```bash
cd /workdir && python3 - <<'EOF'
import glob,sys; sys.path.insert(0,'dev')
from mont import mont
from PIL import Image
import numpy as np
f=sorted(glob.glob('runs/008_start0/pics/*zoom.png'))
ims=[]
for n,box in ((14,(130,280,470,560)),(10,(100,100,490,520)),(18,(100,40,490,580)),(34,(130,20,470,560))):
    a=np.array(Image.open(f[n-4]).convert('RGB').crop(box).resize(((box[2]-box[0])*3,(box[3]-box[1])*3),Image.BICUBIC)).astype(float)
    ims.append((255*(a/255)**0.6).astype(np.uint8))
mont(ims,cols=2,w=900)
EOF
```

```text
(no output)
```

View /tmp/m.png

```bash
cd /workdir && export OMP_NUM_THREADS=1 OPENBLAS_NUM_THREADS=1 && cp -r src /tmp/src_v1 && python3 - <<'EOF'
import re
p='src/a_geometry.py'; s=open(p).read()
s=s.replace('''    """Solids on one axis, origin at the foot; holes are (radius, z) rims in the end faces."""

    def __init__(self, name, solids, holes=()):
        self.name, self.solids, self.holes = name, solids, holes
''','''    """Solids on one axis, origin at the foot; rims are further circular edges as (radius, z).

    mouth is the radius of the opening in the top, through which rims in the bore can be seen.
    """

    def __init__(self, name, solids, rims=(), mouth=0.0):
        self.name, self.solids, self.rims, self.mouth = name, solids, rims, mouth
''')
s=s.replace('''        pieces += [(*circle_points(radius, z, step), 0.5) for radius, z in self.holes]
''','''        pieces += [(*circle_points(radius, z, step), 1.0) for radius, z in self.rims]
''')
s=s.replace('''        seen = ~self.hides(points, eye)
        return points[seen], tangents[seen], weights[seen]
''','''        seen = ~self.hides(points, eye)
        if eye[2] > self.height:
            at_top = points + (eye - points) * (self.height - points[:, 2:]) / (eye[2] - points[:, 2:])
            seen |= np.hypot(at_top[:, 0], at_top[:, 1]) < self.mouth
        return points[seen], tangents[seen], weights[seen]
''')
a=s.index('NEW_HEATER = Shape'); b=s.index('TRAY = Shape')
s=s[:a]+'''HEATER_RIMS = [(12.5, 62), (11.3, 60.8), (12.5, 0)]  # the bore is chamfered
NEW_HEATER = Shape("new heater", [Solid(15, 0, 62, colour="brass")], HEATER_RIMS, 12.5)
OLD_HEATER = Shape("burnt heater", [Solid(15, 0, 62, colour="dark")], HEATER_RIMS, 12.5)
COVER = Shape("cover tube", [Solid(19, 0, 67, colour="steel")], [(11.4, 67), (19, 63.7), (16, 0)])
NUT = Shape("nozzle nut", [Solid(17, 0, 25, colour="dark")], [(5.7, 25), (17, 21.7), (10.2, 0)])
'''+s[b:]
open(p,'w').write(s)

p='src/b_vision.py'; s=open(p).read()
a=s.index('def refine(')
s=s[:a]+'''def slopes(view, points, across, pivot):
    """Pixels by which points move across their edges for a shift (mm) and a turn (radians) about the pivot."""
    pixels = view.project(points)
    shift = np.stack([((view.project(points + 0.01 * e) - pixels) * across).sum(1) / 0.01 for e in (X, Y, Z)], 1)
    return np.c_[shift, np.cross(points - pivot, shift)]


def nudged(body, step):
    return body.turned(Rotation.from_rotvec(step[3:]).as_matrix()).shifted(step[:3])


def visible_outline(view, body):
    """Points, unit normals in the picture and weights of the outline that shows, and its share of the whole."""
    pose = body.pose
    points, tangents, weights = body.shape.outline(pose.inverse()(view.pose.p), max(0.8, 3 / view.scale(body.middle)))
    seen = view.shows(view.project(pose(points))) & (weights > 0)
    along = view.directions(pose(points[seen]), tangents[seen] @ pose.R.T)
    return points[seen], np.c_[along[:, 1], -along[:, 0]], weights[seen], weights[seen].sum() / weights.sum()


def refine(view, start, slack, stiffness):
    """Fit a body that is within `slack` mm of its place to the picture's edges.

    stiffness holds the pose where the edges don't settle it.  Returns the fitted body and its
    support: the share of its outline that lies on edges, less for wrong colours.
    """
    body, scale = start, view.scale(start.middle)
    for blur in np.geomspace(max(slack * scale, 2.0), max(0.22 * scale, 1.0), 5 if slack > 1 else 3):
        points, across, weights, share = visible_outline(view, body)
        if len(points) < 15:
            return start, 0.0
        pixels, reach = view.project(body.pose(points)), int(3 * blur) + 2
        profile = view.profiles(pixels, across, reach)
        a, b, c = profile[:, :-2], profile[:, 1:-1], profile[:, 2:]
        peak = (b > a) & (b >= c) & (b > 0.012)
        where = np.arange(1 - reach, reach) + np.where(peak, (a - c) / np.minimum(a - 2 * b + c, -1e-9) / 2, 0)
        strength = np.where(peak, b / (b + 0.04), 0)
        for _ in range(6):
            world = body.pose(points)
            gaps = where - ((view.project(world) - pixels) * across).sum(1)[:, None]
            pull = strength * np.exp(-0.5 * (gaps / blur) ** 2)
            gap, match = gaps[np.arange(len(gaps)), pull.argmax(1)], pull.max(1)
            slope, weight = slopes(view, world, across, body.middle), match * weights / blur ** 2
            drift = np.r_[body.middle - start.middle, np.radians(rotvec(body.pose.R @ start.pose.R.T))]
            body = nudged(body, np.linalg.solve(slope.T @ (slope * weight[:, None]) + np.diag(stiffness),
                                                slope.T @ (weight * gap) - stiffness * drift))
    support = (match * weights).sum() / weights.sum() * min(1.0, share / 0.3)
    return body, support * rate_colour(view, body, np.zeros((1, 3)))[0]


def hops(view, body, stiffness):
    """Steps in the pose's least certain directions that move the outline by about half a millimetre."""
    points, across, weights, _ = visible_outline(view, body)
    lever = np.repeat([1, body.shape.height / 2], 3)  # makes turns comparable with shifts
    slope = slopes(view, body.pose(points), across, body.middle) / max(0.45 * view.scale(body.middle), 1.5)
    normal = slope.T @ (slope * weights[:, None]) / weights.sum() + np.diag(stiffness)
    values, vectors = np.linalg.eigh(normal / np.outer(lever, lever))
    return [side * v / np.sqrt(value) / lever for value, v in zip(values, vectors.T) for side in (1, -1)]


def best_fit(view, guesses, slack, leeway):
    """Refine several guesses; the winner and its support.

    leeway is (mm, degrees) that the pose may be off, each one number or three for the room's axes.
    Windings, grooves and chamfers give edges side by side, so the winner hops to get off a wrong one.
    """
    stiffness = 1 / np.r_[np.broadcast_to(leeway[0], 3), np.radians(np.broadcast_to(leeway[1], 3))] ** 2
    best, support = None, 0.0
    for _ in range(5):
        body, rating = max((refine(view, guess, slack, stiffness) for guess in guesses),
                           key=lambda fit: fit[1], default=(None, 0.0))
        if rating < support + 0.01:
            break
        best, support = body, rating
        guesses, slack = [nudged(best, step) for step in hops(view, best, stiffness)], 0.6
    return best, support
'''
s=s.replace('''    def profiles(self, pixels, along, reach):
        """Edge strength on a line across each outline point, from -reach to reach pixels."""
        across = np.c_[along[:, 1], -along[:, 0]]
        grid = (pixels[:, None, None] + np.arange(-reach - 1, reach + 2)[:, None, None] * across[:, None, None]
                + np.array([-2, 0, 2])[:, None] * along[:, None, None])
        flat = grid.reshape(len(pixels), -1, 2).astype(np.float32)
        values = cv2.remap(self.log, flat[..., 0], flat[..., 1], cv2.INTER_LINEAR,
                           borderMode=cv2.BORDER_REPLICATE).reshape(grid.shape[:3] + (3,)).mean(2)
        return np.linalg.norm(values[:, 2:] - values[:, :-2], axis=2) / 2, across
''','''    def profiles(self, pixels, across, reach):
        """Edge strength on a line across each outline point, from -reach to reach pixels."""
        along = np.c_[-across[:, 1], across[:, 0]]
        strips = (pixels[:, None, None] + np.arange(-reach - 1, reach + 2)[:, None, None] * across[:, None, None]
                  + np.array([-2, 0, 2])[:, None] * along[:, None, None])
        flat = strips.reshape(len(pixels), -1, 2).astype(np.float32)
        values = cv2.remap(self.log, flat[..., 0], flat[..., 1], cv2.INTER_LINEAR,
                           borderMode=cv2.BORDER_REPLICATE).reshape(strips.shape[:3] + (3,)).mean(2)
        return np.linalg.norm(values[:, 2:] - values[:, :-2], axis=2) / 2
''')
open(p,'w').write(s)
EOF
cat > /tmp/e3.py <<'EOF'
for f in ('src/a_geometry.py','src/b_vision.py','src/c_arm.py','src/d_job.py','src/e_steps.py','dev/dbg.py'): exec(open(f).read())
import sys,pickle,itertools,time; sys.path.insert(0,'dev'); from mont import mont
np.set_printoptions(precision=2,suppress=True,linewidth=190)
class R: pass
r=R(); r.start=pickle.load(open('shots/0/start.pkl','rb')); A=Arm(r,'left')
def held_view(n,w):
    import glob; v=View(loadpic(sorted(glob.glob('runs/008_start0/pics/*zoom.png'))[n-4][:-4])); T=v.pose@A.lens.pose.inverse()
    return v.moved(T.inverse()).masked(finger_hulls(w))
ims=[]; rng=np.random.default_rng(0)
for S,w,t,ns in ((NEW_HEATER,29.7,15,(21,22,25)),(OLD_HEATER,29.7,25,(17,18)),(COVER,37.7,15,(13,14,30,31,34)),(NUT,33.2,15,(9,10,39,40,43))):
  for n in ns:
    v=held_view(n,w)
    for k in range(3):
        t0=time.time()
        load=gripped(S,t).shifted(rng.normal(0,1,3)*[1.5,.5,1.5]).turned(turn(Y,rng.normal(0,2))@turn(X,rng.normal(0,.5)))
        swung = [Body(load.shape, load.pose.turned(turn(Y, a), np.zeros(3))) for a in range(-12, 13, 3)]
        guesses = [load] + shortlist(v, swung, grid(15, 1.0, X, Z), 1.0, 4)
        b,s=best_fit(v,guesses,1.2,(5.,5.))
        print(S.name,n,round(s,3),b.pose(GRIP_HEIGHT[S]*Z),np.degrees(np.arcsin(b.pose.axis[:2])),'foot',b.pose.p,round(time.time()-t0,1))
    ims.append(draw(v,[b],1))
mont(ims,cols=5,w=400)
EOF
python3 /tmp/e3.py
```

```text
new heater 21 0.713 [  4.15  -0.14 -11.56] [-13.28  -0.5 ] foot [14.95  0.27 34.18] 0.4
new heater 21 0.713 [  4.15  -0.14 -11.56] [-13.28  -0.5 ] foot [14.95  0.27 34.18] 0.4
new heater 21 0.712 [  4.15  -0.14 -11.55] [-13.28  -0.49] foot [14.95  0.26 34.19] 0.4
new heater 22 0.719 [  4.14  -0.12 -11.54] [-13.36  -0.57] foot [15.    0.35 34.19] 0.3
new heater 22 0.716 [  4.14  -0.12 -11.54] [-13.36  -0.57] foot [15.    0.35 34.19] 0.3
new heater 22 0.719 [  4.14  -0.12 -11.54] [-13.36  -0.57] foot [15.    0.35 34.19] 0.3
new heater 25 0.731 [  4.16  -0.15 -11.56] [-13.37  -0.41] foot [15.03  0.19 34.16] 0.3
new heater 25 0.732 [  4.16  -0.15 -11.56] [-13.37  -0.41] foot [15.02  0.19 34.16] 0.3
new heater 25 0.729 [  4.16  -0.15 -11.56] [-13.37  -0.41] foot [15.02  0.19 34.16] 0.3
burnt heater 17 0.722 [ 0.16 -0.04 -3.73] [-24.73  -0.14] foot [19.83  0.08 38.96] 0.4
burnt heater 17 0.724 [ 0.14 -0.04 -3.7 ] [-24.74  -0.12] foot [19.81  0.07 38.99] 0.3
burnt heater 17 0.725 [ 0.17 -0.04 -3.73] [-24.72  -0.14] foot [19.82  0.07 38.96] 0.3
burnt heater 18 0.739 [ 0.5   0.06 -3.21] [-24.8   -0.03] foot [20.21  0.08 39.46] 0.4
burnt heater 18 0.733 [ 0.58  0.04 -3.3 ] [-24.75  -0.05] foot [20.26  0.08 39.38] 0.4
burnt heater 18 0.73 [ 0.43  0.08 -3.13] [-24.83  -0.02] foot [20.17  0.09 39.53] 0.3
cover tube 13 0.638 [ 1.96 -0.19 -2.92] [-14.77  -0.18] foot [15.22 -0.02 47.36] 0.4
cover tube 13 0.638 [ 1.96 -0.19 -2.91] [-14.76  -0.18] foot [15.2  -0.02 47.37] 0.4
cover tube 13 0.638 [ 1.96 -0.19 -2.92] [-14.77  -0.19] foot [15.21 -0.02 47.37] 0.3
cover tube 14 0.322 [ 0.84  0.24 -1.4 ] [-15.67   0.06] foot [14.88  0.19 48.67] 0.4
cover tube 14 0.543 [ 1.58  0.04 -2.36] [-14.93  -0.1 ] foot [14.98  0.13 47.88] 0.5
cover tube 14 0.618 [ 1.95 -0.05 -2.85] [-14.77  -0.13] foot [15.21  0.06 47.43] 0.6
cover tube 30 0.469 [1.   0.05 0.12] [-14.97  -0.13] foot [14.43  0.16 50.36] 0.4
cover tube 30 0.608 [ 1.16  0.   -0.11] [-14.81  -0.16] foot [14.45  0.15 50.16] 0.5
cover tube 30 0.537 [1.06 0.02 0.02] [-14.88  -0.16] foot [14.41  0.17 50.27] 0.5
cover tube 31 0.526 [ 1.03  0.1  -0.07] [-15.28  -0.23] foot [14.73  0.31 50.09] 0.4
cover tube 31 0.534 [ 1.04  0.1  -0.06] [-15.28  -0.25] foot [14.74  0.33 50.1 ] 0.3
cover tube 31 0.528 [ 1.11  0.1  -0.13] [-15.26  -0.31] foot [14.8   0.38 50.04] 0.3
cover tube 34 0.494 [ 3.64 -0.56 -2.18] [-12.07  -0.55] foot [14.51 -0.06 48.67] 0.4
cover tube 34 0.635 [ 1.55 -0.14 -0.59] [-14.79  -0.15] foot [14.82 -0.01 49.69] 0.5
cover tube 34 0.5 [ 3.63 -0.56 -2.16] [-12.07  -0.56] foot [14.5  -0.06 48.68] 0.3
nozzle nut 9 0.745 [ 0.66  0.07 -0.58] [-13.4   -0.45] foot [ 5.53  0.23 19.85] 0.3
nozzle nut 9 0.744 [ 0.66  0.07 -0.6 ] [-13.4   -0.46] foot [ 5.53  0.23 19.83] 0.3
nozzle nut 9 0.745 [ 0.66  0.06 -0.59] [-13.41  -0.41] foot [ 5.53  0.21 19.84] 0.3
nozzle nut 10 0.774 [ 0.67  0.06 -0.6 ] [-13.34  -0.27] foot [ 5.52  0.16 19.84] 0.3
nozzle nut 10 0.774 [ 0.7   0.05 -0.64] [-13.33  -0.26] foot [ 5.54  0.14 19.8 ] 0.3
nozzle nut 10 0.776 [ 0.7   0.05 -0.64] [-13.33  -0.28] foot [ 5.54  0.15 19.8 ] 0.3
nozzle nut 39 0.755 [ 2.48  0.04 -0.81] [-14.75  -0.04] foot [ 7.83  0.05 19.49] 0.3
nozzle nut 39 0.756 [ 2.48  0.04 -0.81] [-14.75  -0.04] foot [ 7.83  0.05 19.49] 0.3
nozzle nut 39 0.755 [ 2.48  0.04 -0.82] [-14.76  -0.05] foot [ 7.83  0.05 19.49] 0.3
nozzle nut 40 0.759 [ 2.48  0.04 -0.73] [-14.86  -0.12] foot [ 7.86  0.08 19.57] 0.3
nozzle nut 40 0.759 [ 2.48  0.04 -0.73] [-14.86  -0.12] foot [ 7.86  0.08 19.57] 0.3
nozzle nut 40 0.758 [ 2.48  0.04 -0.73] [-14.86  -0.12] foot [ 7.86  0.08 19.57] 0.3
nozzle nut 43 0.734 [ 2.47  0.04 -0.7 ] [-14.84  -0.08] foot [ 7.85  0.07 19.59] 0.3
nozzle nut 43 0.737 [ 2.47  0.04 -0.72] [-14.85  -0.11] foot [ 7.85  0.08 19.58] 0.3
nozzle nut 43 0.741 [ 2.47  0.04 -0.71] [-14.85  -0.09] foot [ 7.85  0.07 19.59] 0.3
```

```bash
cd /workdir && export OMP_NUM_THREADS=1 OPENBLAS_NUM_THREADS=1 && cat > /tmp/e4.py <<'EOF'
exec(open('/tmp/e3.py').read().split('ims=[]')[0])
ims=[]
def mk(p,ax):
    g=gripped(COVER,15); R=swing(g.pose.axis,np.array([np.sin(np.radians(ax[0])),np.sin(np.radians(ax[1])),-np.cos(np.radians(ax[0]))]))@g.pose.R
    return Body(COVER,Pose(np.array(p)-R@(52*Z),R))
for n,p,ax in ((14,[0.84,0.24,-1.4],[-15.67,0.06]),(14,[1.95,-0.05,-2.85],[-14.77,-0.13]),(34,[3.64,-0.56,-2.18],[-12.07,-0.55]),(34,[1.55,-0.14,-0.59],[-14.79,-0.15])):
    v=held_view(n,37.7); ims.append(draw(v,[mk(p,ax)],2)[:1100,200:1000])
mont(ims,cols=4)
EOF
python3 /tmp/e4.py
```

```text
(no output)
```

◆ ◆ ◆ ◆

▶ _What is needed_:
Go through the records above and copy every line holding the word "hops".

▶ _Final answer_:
def hops(view, body, stiffness):
    Windings, grooves and chamfers give edges side by side, so the winner hops to get off a wrong one.
        guesses, slack = [nudged(best, step) for step in hops(view, best, stiffness)], 0.6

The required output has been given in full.